Morris Cerullo
From RationalWiki
Morris Cerullo is a Pentecostal Christian evangelist prominent in the faith healing movement. He holds crusades in which people with serious illnesses and disabilities are encouraged to attend where Jesus allegedly "heals" them. He has used posters of people abandoning wheelchairs and crutches to promote his crusades.
Cerullo was an early and prominent promoter of the scare over Satanism which later became known by critics as Satanic Panic. Cerullo championed the testimonies of two fraudulent "ex-Satanist" fakes, John Todd and Mike Warnke, in the early 1970s, and set up a traveling mobile exhibit dubbed the "Witchmobile" where he displayed such things as occult artifacts, astrology items, Ouija boards, and Tarot cards in an attempt to warn young people to stay away from those things and to accept Jesus. Cerullo cut off his association and promotion of John Todd early on but remained closely associated with Mike Warnke until Warnke left to start his own ministry at the time of the publication of his phony memoirs, The Satan Seller.

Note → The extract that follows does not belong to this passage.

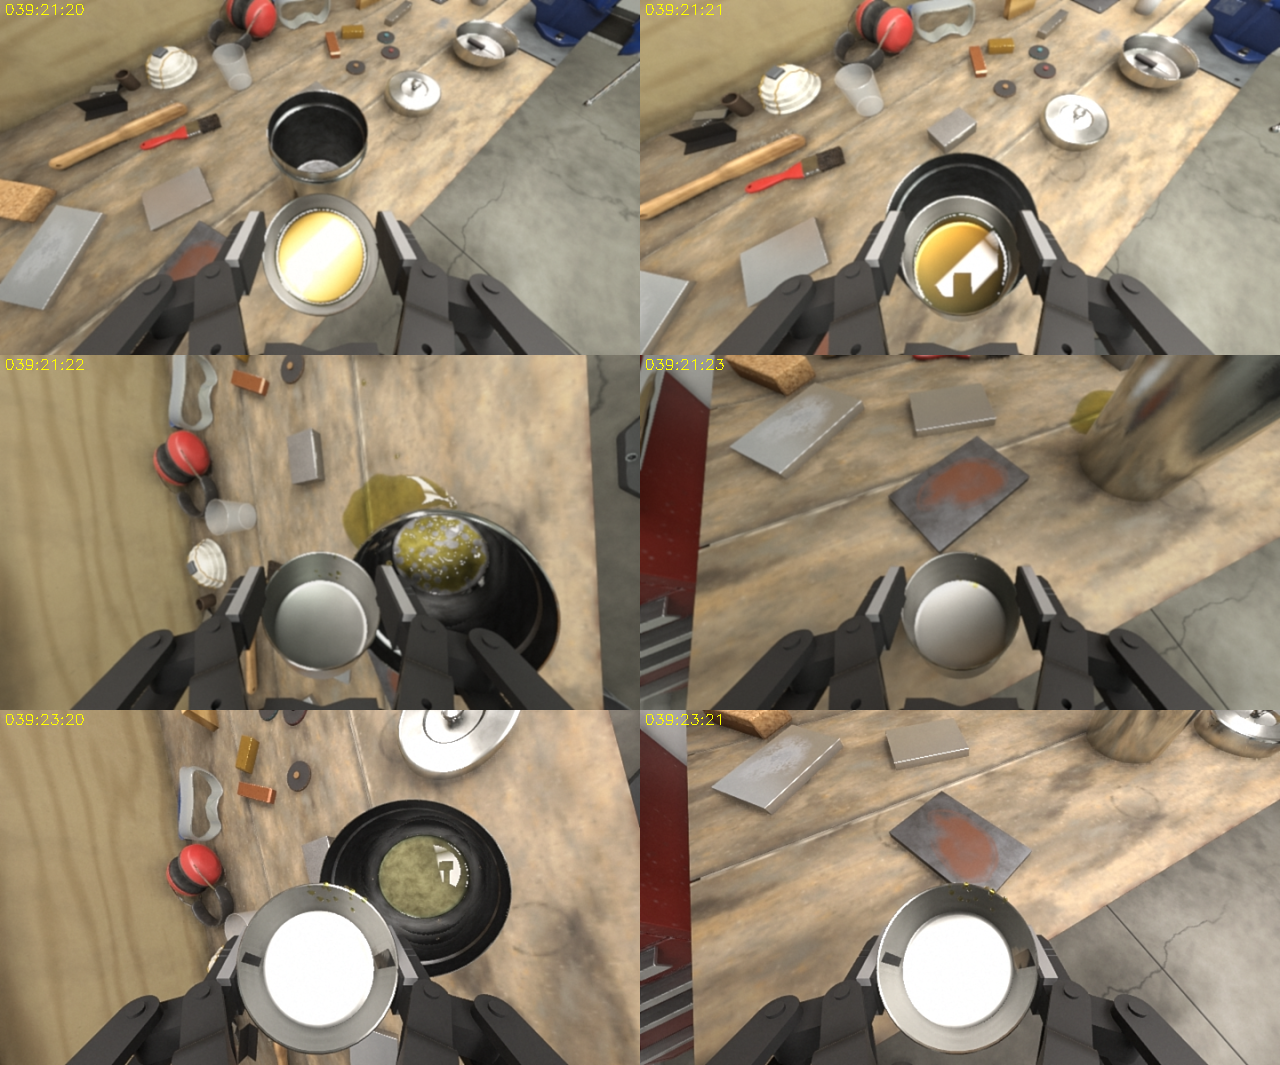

After Jim Bakker's much publicized adultery scandal, the PTL Club and Heritage USA amusement park fell into the hands of first Jerry Falwell, then Morris Cerullo. He lost the park to a Malaysian investment group in a lawsuit but retained control of the PTL television network, which he renamed the Inspirational Network (now simply known as Inspiration and run by his son, David Cerullo).
More recently, Morris Cerullo ran an ad in the U.K. in 1999 for his crusades, in which he claimed "Satanic hordes...occupied the principal palaces of power in Europe" and proclaimed homosexuality an "abomination". The channel that ran his ads was fined £20,000 over this ad.